The bloc is lifting Covid-19 restrictions on travelers from an additional eight countries and territories.
European Union diplomats have just agreed to allow non-essential travel from Hong Kong, Macau, and Taiwan into the 27-state bloc, putting them on a “white list” of epidemiologically safe places to be reviewed every two weeks. The trio now joins six other jurisdictions in the Asia-Pacific region that are already on the list, namely Australia, Japan, New Zealand, Singapore, South Korea, and Thailand. The decision was made at a meeting yesterday in Brussels, and Albania, North Macedonia, Serbia, Lebanon, and the United States were also accepted as new entrants. The United Kingdom was conspicuously left out, with officials citing their concerns over the surge of infections involving the Delta variant. To be included on the white list, countries or regions must have recorded less than 75 coronavirus cases per 100,000 people over the past 14 days.

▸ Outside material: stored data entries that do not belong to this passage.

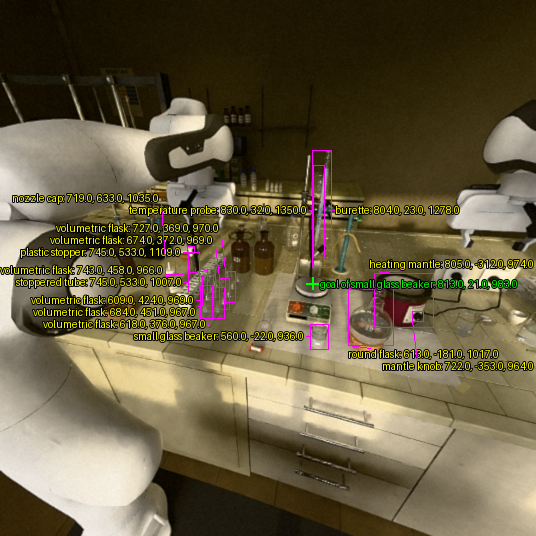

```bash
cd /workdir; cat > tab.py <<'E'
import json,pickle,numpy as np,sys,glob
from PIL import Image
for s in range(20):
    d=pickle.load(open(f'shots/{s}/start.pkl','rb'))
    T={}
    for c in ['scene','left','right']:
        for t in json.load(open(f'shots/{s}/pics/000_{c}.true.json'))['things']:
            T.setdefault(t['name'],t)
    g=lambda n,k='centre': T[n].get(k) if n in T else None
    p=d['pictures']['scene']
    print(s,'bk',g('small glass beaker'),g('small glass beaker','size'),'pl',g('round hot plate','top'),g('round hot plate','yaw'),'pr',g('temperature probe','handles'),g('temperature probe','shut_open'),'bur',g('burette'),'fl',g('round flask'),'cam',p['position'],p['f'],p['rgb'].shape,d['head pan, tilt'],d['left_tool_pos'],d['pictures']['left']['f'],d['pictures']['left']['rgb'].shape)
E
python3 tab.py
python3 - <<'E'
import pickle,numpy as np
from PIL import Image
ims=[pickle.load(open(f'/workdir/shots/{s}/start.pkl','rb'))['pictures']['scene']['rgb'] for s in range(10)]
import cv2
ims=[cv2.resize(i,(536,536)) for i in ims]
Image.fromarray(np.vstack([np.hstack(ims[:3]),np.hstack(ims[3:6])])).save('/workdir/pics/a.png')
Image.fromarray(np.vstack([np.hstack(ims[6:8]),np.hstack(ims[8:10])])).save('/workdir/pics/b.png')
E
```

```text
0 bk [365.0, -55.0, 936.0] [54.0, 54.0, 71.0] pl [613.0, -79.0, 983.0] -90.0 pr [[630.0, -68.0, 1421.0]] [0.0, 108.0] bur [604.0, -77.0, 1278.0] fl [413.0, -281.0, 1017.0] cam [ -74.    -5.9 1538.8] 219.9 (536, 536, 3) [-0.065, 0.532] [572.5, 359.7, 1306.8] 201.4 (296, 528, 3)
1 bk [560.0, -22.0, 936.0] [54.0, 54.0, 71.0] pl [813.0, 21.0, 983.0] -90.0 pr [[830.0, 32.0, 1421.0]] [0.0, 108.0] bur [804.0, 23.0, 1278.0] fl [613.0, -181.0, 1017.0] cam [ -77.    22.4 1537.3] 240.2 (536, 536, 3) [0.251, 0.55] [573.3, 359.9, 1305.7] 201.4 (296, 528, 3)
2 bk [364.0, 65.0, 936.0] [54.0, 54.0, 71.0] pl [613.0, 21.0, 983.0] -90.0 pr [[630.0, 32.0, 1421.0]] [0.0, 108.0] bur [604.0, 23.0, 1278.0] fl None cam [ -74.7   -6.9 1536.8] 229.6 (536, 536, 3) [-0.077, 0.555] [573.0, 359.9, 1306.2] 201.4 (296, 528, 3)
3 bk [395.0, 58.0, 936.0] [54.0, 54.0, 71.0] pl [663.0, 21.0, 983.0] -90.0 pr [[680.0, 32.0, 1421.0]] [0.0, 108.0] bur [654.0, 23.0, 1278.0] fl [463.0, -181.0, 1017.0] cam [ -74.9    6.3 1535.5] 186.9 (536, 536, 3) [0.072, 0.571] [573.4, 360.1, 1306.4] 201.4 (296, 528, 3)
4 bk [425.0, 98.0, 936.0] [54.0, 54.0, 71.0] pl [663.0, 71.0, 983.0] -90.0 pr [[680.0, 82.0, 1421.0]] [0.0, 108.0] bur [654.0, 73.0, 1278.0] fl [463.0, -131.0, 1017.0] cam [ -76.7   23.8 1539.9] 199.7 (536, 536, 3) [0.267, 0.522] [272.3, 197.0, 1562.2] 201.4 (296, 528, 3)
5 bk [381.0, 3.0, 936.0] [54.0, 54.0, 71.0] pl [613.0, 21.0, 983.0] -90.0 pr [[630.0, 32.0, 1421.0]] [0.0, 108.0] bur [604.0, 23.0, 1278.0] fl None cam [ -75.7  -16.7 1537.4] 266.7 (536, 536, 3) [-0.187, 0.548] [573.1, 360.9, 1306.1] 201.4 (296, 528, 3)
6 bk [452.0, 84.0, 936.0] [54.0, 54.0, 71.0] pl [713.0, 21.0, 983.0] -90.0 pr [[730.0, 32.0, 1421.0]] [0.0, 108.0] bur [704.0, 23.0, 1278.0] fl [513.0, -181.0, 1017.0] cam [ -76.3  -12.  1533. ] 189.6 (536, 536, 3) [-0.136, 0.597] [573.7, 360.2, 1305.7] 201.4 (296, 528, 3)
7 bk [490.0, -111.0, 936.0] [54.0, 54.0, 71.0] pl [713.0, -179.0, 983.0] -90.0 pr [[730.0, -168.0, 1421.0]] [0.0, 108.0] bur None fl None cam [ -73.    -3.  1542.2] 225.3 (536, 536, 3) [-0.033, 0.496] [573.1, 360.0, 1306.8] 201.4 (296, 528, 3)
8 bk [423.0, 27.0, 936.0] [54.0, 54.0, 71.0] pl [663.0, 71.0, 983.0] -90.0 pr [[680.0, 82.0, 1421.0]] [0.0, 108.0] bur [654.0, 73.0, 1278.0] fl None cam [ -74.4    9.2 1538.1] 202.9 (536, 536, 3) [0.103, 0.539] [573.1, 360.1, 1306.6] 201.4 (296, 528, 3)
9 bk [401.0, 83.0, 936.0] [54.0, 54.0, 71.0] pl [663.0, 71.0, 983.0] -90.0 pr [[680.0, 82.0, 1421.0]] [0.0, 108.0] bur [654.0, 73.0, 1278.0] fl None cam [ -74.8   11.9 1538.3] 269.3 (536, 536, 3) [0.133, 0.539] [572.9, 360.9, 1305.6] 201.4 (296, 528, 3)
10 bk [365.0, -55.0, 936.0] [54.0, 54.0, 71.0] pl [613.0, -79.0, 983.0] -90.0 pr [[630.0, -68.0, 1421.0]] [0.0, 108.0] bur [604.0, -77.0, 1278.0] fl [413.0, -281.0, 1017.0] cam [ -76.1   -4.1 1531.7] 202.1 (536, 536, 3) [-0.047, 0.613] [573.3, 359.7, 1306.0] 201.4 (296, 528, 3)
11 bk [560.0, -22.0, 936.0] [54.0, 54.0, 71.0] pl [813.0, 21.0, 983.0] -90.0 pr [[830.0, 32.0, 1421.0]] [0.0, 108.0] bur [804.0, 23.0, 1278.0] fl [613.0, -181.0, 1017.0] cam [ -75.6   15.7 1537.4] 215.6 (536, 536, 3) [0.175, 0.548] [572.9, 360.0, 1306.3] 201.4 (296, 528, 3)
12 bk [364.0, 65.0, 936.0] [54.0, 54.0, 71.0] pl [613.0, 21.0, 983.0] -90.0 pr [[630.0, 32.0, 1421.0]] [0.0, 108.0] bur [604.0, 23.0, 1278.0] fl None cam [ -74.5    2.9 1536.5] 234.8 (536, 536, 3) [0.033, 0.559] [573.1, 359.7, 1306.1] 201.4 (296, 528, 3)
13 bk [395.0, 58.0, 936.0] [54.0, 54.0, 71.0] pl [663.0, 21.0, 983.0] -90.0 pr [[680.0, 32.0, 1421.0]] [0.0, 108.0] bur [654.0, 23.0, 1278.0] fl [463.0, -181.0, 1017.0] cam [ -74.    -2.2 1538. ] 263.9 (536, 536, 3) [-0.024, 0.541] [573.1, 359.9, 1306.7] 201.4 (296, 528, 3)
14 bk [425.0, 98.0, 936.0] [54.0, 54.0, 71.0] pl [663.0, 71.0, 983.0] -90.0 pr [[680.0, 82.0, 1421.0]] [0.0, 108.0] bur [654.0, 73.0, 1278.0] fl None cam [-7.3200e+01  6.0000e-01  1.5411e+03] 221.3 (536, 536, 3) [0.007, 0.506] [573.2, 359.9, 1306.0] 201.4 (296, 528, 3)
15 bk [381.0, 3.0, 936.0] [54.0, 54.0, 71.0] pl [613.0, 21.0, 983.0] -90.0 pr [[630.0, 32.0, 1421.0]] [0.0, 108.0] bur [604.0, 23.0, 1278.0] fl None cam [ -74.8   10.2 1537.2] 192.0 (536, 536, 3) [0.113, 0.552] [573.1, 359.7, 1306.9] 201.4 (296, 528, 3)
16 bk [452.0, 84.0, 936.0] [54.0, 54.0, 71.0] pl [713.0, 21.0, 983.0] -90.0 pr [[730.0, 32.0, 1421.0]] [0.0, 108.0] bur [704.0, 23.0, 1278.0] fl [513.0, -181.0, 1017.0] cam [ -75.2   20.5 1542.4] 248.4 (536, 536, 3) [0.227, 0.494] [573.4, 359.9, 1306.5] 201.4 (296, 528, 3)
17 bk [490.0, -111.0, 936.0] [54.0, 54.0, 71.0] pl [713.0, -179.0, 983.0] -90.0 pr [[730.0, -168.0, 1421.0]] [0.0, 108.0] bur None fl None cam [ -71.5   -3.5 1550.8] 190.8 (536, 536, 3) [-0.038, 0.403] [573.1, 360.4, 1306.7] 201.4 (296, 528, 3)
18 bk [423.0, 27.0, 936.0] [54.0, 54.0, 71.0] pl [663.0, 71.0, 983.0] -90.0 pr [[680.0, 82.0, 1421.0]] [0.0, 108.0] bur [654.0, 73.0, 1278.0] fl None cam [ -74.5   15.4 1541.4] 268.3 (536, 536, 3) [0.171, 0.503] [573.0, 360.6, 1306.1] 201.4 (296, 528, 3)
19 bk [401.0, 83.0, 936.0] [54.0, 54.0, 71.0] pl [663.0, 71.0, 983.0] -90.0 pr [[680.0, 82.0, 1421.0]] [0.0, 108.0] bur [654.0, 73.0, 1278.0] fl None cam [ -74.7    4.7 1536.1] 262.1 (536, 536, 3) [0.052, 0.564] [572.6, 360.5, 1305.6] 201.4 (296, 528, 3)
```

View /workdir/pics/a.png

When the updated list is approved, Brussels will issue a broad recommendation to exempt residents of those areas from a blanket travel ban first imposed in March 2020. But this is not legally binding as E.U. member states retain the right to determine their own entry rules, and can still require coronavirus testing or even quarantine for travelers from white list countries. Though the move was announced just in time for the summer holiday season, residents of Asia have little incentive to book a long-haul vacation to the continent. Two-way quarantine-free travel between the E.U. and Asia is not yet possible as no Asian countries or territories have so far negotiated travel bubbles with any of the bloc’s member states.
Current rules dictate that anyone arriving in Singapore from Europe must be quarantined for 21 days at a dedicated quarantine hotel. Hong Kong requires those returning from most E.U. countries to be in self-isolation for the same length of time, although residents who have been fully vaccinated will see their quarantine period shortened to 14 days.